ISAV 2018: In Situ Infrastructures for Enabling Extreme-scale Analysis and Visualization

Monday 12 Nov 2018, 9am-5:30pm
Location: D168

More information: https://sc18.supercomputing.org/presentation/?id=wksp101&sess=sess140

ISAV 2018 Proceedings at ACM:

https://dl.acm.org/citation.cfm?id=3281464, PDFs of papers accessible from the “table of contents” tab.

Workshop Theme

The considerable interest in the HPC community regarding in situ analysis and visualization is due to several factors. First is an I/O cost savings, where data is analyzed/visualized while being generated, without first storing to a file system. Second is the potential for increased accuracy, where fine temporal sampling of transient analysis might expose some complex behavior missed in coarse temporal sampling. Third is the ability to use all available resources, CPUs and accelerators, in the computation of analysis products.

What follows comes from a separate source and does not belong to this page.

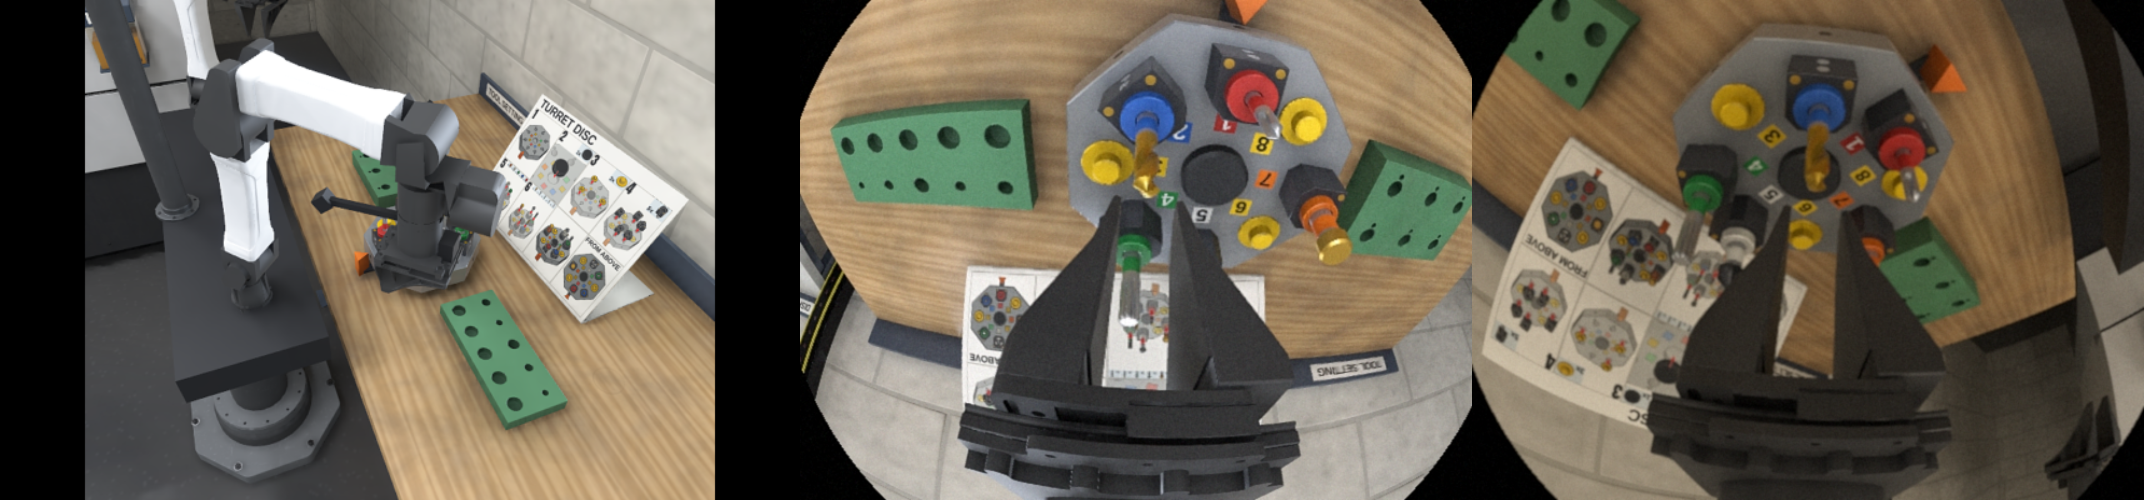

The workshop brings together researchers, developers and practitioners from industry, academia, and government laboratories developing, applying, and deploying in situ methods in extreme-scale, high performance computing. The goal is to present research findings, lessons learned, and insights related to developing and applying in situ methods and infrastructure across a range of science and engineering applications in HPC environments; to discuss topics like opportunities presented by new architectures, existing infrastructure needs, requirements, and gaps, and experiences to foster and enable in situ analysis and visualization; to serve as a “center of gravity” for researchers, practitioners, and users/consumers of in situ methods and infrastructure in the HPC space.

Program (Location: Room D168)

Session 1: Opening (session chair: Matthew Wolf, Oakridge National Laboratory)
09:00 - 09:05Opening Remarks
09:05 - 10:00 Keynote: Perspectives on In Situ by Dr. Laura Biven, Senior Science and Technology Advisor, U.S. Department of Energy
10:00 - 10:30Morning Refreshment Break
Session 2: Coupling and Workflows (session chair: Ken Moreland, Sandia National Laboratory)
10:30 - 12:10Short Papers Session 1 (20 minute talks and 5 minutes for questions per talk)
  • A Flexible System For In Situ Triggers, Matthew Larsen, Amy Woods, Nicole Marsaglia, Ayan Biswas, Soumya Dutta, Cyrus Harrison, Hank Childs
  • PaDaWAn: a Python Infrastructure for Loosely Coupled In Situ Workflows, Julien Capul, Sebastien Morais, Jacques-Bernard Lekien
  • In Situ Data-Driven Adaptive Sampling for Large-scale Simulation Data Summarization, Ayan Biswas, Soumya Dutta, Jesus Pulido, James Ahrens
  • Python-based In Situ Analysis and Visualization, Burlen Loring, Andrew Myers, David Camp, E. Wes Bethel
12:10 - 12:30Lightning Round Talks (5 minute talks and questions at end of session)
  • Leveraging Scalable Event Distribution to Enable Data-driven In-situ Scientific Workflows, Zhe Wang, Anthony Simonet, Pradeep Subedi, Philip E. Davis, Manish Parashar
  • Scheduling for In-machine Analytics: Data Size is Important, Valentin Honore, Guillaume Aupy, Brice Goglin
12:30 - 14:00Lunch Break (Continued Discussion)
Session 3: In Situ Systems (session chair: Earl Duque, Intelligent Light)
14:00 - 14:50Short Papers Session 2 (20 minute talks and 5 minutes for questions per talk)
  • In-Transit Molecular Dynamics Analysis with Apache Flink, Henrique Colao Zanuz, Bruno Raffin, Omar A. Mures, Emilio J. Padron
  • libIS: A Lightweight Library for Flexible In Transit Visualization, Will Usher, Silvio Rizzi, Ingo Wald, Jefferson Amstutz, Joe Insley, Venkatram Vishwanath, Nicola Ferrier, Michael E. Papka, Valerio Pascucci
14:50 - 15:00Best Paper Awards
15:00 - 15:30Afternoon Refreshment Break
Session 4 (session chair: Earl Duque, Intelligent Light)
15:30 - 16:25Invited presentation: Data Science Meets CFD, Mr. Steve M. Legensky, Founder and CTO, Intelligent Light
Session 5 (session chair and moderator: Matthew Wolf, Oak Ridge National Laboratory)
16:25 - 17:20 UnPanel on the State of the In Situ Community
17:20 - 17:30 Discussion, Karaoke, Wrap Up

Best Paper Awards

Honorable Mentions

  • PaDaWAn: a Python Infrastructure for Loosely Coupled In Situ Workflows, Julien Capul, Sebastien Morais, Jacques-Bernard Lekien (Honorable Mention)
  • Python-based In Situ Analysis and Visualization, Burlen Loring, Andrew Myers, David Camp, E. Wes Bethe (Honorable Mention)

Best Paper

  • A Flexible System For In Situ Triggers, Matthew Larsen, Amy Woods, Nicole Marsaglia, Ayan Biswas, Soumya Dutta, Cyrus Harrison, Hank Childs (Best Paper)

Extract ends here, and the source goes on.